Outro fator que vai colocar pressão sobre a capacidade de armazenagem do país nos próximos meses é a intenção de muitos produtores de segurar ao máximo sua produção de soja, aguardando preços melhores que os atuais. Depois de anos de boas margens, os preços da oleaginosa no mercado internacional estão cerca de 20 por cento mais baixos ante os verificados um ano atrás.

As vendas antecipadas da safra de soja fecharam outubro em 21 por cento, ante 34 por cento de outubro de 2013, segundo a AgRural, demonstrando a intenção do produtor de não vender a qualquer preço.

“O produtor está apostando em guardar essa soja.

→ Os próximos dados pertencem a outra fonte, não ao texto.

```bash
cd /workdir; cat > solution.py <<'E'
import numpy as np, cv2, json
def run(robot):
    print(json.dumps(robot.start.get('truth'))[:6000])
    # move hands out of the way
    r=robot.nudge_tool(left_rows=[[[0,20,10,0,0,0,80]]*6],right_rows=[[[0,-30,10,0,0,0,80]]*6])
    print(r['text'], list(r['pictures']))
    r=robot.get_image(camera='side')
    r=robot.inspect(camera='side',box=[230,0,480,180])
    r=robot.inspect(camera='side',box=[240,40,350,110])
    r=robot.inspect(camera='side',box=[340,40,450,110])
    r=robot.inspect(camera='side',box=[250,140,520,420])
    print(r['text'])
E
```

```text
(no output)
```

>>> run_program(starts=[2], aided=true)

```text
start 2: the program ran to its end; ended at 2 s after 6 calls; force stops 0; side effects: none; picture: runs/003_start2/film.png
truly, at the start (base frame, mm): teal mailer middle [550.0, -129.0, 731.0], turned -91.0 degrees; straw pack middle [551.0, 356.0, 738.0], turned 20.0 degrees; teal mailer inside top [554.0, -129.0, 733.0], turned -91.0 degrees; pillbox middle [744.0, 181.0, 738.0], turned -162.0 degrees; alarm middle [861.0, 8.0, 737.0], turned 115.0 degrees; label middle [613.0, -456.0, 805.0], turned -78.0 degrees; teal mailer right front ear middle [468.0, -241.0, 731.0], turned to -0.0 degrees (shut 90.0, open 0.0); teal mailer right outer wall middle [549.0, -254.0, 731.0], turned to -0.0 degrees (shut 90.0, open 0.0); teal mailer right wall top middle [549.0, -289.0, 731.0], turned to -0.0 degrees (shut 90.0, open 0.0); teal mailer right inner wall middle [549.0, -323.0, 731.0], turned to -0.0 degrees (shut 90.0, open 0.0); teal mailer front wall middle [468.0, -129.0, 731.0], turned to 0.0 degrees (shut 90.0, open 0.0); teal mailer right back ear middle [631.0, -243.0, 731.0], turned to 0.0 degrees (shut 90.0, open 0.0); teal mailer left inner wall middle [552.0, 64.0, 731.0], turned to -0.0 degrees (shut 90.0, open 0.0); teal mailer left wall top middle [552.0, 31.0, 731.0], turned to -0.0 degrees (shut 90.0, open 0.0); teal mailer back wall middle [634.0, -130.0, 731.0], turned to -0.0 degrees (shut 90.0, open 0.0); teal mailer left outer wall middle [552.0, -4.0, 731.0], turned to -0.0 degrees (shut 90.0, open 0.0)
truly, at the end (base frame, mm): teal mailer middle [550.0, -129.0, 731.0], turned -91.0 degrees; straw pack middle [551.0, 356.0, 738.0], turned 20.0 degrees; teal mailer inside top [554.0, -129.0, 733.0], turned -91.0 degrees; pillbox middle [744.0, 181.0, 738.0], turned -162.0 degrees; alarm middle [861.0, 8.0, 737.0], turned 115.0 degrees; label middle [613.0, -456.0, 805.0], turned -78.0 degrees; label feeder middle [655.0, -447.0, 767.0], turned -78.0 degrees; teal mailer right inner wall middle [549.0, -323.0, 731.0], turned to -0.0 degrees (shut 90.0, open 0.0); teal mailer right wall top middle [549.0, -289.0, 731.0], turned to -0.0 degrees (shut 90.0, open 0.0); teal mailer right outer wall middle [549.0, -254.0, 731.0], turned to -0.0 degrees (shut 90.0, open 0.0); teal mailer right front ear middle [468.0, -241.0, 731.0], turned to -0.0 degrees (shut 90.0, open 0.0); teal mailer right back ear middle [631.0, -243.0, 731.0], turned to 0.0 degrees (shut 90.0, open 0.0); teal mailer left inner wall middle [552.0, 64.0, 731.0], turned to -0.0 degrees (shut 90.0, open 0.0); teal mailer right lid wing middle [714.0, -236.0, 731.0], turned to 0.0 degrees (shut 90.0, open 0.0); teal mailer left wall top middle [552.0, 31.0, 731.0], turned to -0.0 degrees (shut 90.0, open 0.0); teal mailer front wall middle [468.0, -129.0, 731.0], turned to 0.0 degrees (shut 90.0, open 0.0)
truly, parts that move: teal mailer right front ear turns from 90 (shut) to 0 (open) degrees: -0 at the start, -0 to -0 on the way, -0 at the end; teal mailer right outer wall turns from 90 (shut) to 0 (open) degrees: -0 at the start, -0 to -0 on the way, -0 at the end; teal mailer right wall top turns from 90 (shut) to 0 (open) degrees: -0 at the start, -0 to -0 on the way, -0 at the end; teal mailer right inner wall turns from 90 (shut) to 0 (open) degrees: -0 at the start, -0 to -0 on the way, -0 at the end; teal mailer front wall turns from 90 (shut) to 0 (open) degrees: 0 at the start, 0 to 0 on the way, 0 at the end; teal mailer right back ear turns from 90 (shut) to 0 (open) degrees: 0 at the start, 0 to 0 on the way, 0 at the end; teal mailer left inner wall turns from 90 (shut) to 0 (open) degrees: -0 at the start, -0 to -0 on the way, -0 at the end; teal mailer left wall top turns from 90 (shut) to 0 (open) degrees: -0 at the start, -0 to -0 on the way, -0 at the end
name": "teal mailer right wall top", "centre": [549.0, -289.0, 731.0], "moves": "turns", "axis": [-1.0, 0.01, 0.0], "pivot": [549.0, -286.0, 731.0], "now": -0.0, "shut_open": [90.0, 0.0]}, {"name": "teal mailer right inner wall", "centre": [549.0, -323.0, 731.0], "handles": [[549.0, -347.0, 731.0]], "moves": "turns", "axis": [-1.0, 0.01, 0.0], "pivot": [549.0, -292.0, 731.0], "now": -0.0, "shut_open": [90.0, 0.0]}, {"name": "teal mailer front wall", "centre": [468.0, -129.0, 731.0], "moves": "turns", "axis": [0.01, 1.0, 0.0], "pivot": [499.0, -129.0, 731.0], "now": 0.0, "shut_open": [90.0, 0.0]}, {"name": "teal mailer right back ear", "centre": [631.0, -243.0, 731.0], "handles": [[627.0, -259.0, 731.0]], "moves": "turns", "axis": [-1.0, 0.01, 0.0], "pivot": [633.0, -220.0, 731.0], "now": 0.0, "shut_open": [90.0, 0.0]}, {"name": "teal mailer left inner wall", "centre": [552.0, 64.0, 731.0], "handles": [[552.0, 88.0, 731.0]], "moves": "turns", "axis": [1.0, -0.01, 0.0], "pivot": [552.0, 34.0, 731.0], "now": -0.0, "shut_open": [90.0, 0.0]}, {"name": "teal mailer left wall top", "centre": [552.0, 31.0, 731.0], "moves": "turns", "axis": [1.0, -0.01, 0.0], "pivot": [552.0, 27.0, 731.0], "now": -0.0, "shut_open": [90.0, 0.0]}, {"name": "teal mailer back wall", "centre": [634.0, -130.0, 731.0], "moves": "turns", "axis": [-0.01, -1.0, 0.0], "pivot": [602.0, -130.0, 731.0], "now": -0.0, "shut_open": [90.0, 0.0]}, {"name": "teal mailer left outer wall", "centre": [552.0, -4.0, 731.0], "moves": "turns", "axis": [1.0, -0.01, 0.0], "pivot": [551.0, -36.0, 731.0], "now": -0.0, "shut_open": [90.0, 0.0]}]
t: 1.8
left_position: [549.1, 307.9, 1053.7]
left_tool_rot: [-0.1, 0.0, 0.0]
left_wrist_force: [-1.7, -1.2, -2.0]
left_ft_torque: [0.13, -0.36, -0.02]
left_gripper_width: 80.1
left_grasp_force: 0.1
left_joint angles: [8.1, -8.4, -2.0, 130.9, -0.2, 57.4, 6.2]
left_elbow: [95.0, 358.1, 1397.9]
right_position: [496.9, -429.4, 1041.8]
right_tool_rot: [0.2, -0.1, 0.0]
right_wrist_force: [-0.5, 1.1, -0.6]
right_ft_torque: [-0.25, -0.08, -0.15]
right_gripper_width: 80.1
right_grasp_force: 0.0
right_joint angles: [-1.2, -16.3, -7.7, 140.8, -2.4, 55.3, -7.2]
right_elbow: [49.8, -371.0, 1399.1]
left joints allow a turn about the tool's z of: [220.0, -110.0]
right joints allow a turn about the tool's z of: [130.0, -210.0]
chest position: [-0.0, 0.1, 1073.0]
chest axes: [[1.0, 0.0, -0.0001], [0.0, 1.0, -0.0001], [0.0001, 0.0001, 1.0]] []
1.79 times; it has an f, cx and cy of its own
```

Muitos estruturaram as fazendas”, disse o analista da Informa Economics FNP, Aedson Pereira.

Além dos silos bolsa, o Brasil deverá acrescentar também 10,5 milhões de toneladas em nova capacidade de armazenagem em 2015, por meio da construção de silos tradicionais, totalizando 160 milhões de toneladas em capacidade instalada, segundo projeção da Carlos Cogo Consultoria.

ECONOMIA E LUCRO

No Brasil, os investimentos em grandes silos de metal e alvenaria ainda estão concentrados em grandes fazendas empresariais, tradings e cerealistas.

É de praxe que o produtor que não tem nenhuma capacidade de armazenagem em sua fazenda envie os grãos para os armazéns de cooperativas e tradings imediatamente após a colheita.

Mas, segundo especialistas ouvidos pela Reuters, segurar o produto por alguns meses na propriedade gera ganhos que ultrapassam os custos do investimento com armazenagem.

“Como alternativa de armazenagem, o silo bolsa é uma baita oportunidade”, atesta o diretor técnico da Aprosoja MT, Nery Ribas, da associação que reúne produtores de soja e milho em Mato Grosso.

O produtor pode obter cerca de 10 por cento mais pela soja se estiver de posse do produto na hora da venda (o chamado mercado de lotes), em comparação com o preço recebido ao fechar negócio (a preço de “balcão”) com o dono do armazém em que ele tenha eventualmente depositado os grãos logo após a colheita, segundo operadores.

Segundo a Carlos Cogo Consultoria, um produtor teria um ganho líquido de 25 mil a 40 mil reais ao armazenar 24 mil sacas de 60 kg de soja em silos bolsa, já descontados todos os desembolsos (110 mil reais) com equipamentos e com as bolsas, que só podem ser utilizadas uma vez.

Construir um silo de metal para 24 mil sacas custa cerca de 700 mil reais. A médio e longo prazo, torna-se um investimento com melhor retorno, mas não se caracteriza como uma alternativa rápida, devido ao tempo de execução da obra.